I would say swimming is really important. You need to just take them and don't ask them if they want to go. Its going to be a case of 'get in the car its swimming tonight' without making any discussion about it.
They may actually find it easier with other children in a group at first and then if they don't like it tell them the alternative is one to one. Don't give them an alternative option such as 'giving it up'. Its really a safety issue. And I understand you may not live near water but there will be occasions where you are near a river/beach/canal and accidents do happen. Most primary schools offer swimming too and my experience is that their lessons are generally crap because of time constraints (around 10 minutes in the water a week for 1 term a year here) . Its worth spending the money if you can afford it to get your children lessons outside of school.
Cycling is just one of those things. Some kids spend forever on their bikes and never get off others cant balance for toffee.
Maybe try getting one of those poles that attach your childs bike to your bike and make it a weekly thing of going out altogether. Eventually your child will want to zoom off ahead and you can then move onto individual bikes.
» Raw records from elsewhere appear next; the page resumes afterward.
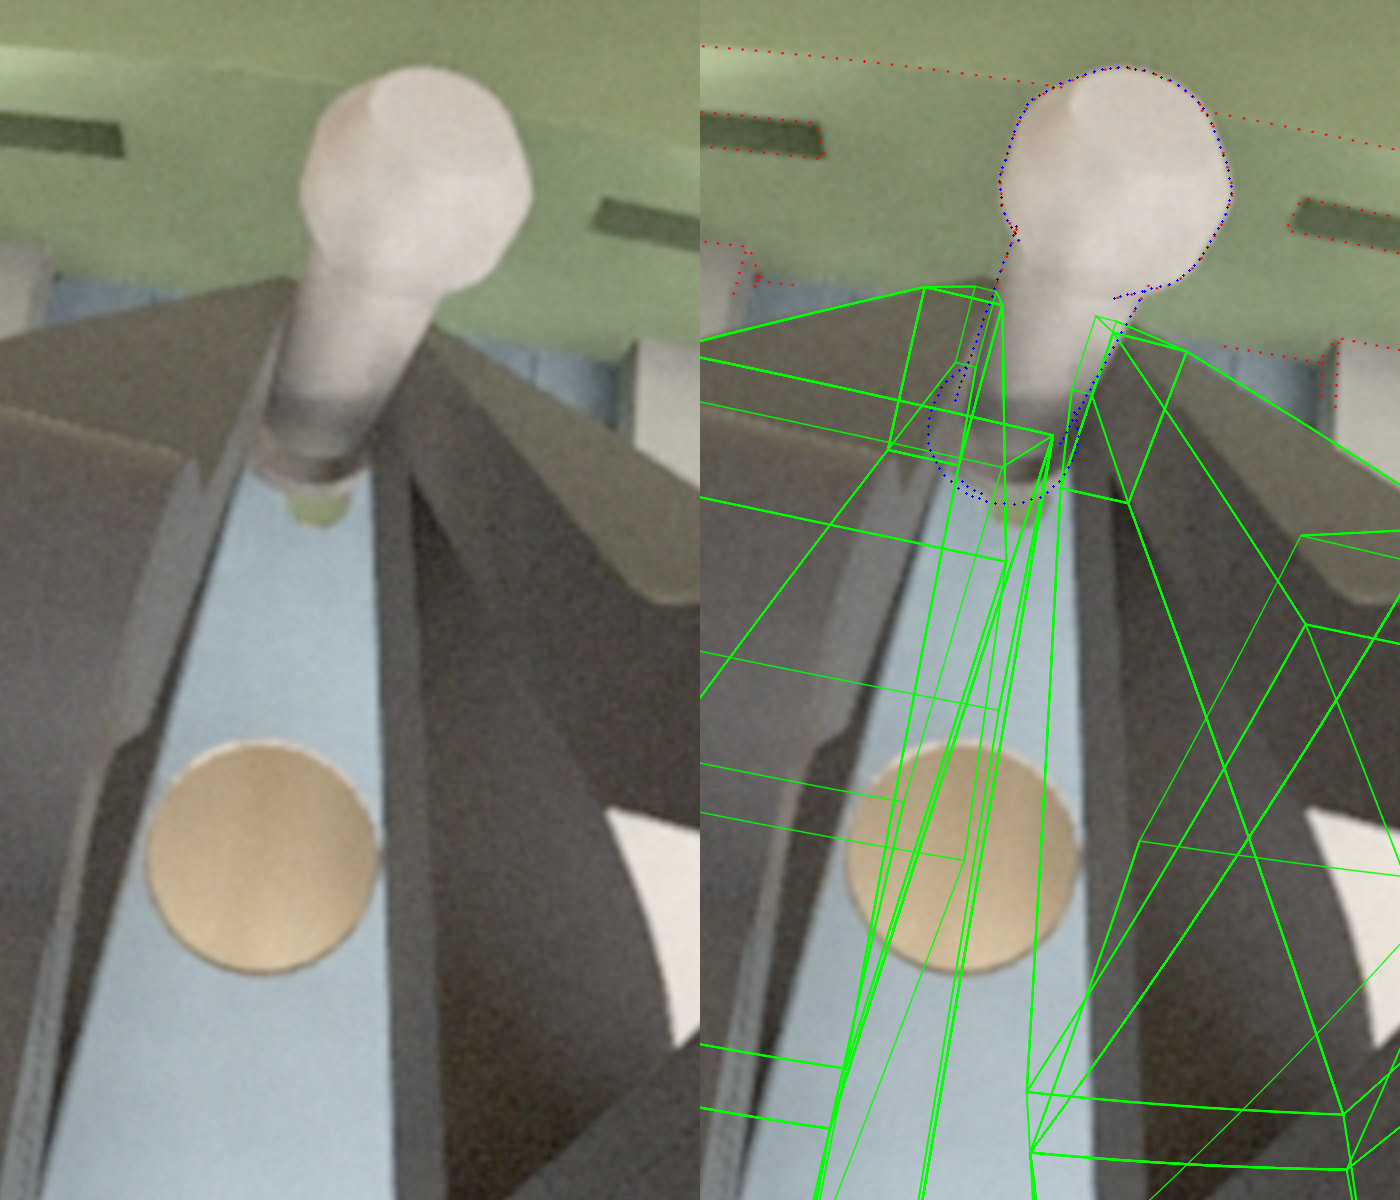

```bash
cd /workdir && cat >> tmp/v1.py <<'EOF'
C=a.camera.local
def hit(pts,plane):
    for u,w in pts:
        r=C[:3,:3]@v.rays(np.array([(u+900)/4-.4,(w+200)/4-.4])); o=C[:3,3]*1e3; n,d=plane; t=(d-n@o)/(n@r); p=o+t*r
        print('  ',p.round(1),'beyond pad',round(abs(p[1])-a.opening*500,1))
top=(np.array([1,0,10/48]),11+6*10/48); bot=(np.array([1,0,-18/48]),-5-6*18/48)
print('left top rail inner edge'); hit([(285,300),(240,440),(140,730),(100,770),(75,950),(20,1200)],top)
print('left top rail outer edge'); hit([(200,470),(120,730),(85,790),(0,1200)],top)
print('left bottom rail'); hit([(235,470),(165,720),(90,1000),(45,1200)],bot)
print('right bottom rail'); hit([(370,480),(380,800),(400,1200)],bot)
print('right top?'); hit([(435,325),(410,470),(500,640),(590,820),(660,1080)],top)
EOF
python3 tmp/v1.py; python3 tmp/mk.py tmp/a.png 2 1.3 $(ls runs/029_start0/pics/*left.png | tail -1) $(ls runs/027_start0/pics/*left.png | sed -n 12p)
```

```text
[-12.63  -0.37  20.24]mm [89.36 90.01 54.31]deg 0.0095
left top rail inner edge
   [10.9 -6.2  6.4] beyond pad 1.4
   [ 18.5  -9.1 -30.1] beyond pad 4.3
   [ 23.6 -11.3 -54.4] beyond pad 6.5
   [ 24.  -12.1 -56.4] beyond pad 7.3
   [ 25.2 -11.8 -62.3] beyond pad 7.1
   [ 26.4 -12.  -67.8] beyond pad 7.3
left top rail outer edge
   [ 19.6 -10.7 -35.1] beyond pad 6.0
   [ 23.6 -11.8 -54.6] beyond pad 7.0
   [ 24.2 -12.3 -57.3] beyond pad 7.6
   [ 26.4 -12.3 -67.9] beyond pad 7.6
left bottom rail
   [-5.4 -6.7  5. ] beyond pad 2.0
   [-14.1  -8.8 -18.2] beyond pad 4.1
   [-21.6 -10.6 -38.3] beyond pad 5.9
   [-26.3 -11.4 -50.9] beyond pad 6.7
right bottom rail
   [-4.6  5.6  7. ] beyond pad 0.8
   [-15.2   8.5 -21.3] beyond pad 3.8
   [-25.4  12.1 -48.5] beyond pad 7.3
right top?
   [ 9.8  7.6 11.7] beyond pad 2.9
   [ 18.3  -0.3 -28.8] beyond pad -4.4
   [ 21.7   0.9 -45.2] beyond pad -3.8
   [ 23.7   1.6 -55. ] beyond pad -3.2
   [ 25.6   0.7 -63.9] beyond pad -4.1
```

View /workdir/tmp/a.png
If anything I'd push the cycling over swimming. It's more useful in every day life than swimming
If your kids are going to go on residential activity trips, not being able to swim or ride a bike will mean them being left out while their mates are having fun.
Link for cycle instructors.
We did bike lessons for our dc, he was not interested in learning with us at all, hated bikes, tears whenever we suggested it
I booked him a lesson with instructor told him to just try it, only a half hour lesson.
He picked it up within that initial half hour, had another half hour to learn some
Skills and now I can't get him off his bike!
As for the swimming - it's non negotiable in our house, I had a family member almost drown in the shallow end of a pool because they couldn't swim.
I have probably spent hundreds on swimming lessons over the years for my dc but I see it as a life skill. We live near the beach and if they want to go swimming with friends when they're older at least I know they can be mostly safe in the water.
Have you searching for crash course swimming lessons....maybe not having a whole week between lessons and just having a good go at it for a week or so will help them get over the apprehension.
Lots of leisure centres do them for the half term.
How about going to a fun pool? Slides, flumes and all that? The more they're exposed to "water is fun", the more likely they are to want to learn, perhaps? If they take a (kind) friend they might see how other kids can swim and enjoy swimming. Peer pressure could work in your favour!
No idea about cycling, but if they're not interested it's less of a big deal. Lack of swimming ability can put you in a life-or-death situation, lack of cycling ability less so...
Is there any treat that they really want? Could you bribe them by saying when you can swim a length you can have X.
Or maybe talk about all the fun stuff you can only do if you know how to swim like watersports, diving, snorkeling etc.
Kids probably think they're too invincible to care about the risk of drowning if they can't swim.